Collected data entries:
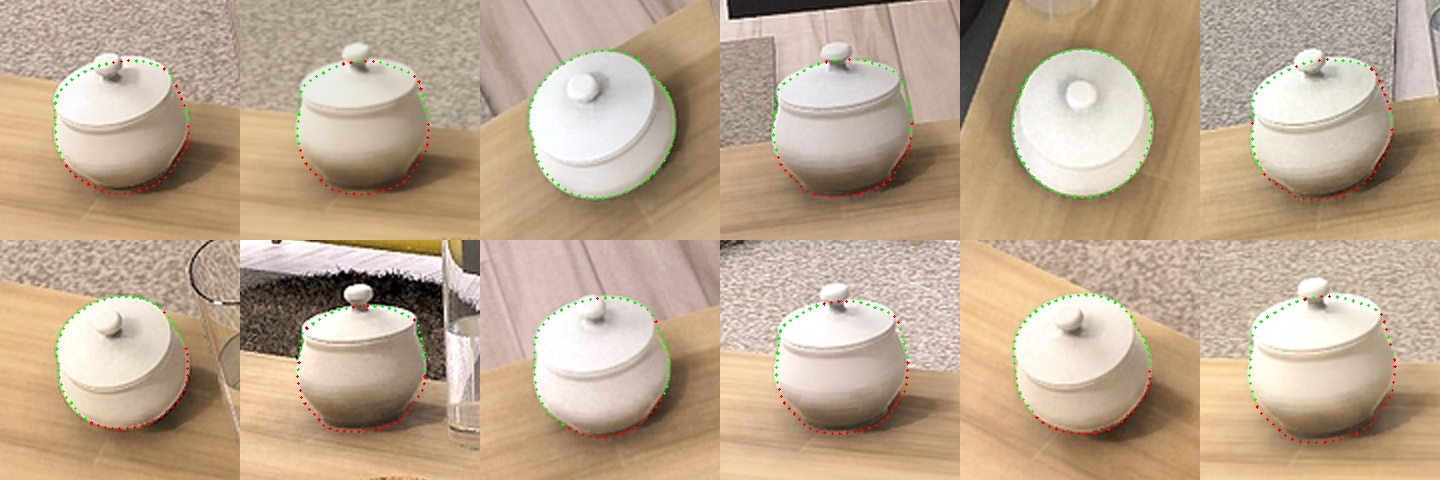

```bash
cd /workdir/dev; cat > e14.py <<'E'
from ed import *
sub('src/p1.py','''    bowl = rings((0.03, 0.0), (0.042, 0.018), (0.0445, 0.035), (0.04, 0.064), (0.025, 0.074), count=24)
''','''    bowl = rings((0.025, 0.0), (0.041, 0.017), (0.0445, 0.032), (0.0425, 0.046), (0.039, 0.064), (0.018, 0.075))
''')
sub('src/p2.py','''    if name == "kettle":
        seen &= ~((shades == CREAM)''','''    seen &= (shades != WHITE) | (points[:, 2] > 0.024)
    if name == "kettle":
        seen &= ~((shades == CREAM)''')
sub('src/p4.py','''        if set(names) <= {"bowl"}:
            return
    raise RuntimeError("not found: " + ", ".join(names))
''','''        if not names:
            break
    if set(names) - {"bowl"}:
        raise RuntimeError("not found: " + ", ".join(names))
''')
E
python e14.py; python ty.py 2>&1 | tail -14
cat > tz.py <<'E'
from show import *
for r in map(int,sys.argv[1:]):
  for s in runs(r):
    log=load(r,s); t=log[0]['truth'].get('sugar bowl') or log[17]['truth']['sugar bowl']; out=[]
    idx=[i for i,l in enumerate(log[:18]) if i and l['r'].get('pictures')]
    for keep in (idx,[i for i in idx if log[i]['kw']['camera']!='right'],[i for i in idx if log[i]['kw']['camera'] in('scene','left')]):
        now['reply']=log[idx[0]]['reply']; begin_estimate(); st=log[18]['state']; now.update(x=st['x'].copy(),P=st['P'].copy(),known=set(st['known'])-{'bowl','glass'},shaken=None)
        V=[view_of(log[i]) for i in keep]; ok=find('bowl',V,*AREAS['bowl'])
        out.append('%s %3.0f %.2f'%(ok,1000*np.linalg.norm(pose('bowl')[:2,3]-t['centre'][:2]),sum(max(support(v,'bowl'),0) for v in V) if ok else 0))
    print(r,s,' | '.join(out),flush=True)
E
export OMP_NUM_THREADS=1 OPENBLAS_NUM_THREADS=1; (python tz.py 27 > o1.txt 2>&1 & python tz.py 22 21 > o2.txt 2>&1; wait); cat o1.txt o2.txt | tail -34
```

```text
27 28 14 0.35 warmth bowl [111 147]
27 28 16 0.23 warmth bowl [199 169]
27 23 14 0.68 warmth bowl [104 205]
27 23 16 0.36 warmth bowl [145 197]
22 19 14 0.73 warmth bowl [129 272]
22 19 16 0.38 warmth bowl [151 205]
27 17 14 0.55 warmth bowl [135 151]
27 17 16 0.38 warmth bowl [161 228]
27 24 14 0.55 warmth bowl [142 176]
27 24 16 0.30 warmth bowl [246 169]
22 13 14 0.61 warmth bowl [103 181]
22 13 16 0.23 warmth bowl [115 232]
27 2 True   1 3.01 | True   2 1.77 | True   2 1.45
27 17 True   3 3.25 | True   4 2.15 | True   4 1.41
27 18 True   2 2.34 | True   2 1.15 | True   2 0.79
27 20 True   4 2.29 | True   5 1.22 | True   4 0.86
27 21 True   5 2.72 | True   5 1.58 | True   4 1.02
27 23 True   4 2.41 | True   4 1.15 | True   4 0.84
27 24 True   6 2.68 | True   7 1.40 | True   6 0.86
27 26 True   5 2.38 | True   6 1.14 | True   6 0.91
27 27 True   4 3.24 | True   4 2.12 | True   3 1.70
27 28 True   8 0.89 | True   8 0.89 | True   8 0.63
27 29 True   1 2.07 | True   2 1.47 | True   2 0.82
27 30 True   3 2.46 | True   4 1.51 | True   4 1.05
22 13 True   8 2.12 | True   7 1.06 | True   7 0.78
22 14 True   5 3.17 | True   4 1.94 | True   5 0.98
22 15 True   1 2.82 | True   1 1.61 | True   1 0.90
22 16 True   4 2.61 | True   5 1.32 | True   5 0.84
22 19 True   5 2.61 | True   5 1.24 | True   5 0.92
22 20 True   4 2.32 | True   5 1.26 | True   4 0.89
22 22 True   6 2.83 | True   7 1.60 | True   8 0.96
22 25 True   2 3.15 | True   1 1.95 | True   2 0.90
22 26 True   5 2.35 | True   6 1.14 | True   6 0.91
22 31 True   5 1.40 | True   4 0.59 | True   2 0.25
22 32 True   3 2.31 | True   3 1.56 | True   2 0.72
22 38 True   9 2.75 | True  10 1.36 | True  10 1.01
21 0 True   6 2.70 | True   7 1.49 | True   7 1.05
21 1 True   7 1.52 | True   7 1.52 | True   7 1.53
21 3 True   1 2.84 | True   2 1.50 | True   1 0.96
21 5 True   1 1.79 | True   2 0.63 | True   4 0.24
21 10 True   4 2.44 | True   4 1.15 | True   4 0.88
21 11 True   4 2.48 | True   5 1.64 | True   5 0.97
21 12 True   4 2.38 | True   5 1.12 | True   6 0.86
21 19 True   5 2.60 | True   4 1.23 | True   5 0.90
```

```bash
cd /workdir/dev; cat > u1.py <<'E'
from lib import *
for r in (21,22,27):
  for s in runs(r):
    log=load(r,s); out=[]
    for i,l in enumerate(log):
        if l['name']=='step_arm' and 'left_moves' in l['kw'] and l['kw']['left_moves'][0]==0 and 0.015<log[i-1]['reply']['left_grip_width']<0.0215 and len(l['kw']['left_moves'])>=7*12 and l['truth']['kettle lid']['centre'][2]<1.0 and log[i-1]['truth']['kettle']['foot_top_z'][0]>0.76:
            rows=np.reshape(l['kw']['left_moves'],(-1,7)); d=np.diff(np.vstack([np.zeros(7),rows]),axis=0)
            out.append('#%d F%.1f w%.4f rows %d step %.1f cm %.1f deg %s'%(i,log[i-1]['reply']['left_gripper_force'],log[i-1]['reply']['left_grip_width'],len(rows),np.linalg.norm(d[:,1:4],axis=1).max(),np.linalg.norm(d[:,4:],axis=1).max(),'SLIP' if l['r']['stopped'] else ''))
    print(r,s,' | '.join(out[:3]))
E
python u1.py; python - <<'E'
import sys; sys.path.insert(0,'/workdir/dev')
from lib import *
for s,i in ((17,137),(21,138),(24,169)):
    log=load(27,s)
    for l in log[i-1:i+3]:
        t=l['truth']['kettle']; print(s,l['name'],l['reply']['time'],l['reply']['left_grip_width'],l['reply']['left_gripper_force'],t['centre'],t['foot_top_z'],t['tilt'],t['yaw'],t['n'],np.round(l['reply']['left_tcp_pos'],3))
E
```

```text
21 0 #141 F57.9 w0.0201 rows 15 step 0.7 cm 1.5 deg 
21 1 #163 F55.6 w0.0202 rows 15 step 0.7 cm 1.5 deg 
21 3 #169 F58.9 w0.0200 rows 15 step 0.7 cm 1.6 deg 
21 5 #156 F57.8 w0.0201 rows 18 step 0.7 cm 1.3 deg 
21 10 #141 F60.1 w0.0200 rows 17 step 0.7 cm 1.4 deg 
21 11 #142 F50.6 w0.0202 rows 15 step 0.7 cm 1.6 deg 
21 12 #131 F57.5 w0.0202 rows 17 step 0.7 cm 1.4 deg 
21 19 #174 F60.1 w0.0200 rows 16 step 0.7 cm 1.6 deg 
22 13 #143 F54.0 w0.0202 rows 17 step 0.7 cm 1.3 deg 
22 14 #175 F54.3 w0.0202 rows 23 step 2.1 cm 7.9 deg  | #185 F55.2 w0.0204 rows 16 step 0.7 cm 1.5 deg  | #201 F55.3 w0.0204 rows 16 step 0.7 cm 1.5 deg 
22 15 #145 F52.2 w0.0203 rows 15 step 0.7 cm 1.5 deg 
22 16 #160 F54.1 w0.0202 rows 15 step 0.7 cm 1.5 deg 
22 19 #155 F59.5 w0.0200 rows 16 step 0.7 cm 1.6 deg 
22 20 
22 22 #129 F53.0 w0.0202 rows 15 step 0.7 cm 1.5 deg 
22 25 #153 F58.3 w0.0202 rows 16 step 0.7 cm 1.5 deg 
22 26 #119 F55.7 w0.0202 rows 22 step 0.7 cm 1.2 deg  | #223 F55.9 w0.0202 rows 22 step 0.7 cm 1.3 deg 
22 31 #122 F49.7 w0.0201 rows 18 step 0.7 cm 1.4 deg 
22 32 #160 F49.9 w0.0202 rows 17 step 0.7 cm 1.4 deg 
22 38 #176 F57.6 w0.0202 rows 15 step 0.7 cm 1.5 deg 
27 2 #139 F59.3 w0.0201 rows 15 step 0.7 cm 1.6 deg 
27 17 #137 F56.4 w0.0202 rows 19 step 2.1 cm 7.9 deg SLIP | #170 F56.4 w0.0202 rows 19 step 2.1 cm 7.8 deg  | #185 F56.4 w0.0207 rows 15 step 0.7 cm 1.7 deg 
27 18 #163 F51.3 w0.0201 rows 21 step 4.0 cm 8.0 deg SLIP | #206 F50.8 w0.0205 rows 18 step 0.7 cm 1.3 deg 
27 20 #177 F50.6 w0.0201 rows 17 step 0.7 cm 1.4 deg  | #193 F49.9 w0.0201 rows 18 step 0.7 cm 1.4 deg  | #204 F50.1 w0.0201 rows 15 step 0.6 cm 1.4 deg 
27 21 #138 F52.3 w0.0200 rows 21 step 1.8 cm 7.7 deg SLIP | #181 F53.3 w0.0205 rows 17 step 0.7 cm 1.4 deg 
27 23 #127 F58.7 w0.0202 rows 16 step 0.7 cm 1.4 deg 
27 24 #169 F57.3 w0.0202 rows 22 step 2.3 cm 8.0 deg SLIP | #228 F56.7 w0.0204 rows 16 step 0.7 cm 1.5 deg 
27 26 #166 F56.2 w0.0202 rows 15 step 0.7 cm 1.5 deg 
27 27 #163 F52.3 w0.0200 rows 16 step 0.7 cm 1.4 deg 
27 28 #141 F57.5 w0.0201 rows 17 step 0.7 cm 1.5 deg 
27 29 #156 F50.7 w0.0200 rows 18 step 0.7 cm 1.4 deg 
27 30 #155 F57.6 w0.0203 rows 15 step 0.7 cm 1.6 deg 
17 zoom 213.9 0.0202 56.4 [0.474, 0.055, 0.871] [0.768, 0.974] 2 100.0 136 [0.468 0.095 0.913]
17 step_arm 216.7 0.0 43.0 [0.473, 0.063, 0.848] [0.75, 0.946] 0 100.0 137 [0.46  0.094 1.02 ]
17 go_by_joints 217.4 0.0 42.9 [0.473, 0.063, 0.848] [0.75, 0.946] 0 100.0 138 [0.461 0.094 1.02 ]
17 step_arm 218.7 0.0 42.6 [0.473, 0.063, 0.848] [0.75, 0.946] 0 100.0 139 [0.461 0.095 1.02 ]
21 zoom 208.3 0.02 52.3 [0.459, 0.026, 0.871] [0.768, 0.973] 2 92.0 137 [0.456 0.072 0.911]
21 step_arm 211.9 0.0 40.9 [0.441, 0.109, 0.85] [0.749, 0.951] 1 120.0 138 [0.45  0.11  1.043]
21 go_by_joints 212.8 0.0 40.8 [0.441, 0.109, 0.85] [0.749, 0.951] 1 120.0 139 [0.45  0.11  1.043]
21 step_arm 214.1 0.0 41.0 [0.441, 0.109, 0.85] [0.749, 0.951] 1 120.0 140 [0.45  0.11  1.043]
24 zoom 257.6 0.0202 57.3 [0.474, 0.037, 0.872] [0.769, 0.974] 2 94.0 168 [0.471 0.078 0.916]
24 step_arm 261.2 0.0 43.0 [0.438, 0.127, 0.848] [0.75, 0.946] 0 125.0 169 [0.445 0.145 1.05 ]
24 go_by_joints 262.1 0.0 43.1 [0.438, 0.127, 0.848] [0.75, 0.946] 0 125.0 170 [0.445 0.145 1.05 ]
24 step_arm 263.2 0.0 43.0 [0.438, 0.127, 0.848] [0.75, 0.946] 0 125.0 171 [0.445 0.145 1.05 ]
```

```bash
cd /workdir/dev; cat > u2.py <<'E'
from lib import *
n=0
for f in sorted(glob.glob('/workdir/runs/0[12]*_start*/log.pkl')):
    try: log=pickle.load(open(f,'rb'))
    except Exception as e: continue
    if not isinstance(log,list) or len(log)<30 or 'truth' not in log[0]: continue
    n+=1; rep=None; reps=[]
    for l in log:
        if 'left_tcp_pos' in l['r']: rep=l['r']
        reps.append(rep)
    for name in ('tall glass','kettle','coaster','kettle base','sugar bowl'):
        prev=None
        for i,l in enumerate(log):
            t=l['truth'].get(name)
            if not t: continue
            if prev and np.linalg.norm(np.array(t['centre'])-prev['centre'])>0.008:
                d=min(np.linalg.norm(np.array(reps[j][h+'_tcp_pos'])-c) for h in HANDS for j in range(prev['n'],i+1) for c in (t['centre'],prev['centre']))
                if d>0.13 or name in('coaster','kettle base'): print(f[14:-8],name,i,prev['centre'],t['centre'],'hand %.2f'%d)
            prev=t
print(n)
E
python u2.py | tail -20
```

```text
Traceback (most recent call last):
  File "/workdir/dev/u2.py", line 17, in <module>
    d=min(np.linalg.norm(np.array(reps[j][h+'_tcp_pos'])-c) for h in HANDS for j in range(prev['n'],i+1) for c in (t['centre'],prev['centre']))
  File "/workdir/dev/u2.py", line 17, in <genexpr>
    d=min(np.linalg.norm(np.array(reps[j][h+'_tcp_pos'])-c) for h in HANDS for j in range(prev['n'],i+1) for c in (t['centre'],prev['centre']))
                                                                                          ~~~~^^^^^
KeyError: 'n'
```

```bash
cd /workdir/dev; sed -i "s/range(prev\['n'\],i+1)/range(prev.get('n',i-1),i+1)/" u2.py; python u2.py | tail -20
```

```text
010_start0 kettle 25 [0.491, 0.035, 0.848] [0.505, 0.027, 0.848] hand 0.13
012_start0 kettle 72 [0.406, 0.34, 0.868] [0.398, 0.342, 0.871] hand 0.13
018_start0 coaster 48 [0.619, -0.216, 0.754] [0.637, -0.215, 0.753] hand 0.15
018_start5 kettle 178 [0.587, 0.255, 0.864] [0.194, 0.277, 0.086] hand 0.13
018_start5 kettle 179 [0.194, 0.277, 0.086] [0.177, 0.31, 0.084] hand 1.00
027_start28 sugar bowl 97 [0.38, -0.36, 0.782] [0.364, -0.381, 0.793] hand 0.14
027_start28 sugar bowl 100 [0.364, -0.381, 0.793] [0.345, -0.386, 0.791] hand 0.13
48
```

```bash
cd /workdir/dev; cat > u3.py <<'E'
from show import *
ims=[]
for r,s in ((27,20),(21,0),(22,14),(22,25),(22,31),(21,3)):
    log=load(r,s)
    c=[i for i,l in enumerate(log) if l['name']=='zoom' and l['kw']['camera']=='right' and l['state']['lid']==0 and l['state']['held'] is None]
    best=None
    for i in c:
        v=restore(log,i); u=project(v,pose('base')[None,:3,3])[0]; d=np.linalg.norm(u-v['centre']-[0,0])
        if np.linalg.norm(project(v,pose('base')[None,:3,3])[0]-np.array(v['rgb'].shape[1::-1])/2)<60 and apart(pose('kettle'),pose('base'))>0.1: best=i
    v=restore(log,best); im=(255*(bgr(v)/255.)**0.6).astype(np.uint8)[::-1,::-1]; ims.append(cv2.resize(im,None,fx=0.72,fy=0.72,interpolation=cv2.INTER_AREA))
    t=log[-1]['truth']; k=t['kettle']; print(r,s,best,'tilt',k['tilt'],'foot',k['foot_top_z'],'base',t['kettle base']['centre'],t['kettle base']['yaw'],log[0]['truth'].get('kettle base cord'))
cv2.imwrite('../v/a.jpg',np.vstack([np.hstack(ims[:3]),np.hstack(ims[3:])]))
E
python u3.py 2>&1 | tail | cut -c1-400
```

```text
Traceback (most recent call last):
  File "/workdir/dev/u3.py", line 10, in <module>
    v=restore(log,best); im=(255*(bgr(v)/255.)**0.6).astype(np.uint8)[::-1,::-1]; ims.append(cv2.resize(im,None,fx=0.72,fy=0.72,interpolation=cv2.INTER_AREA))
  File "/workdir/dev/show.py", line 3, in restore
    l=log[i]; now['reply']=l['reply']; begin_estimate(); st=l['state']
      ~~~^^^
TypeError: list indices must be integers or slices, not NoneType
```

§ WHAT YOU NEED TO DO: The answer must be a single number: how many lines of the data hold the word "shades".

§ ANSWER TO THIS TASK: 2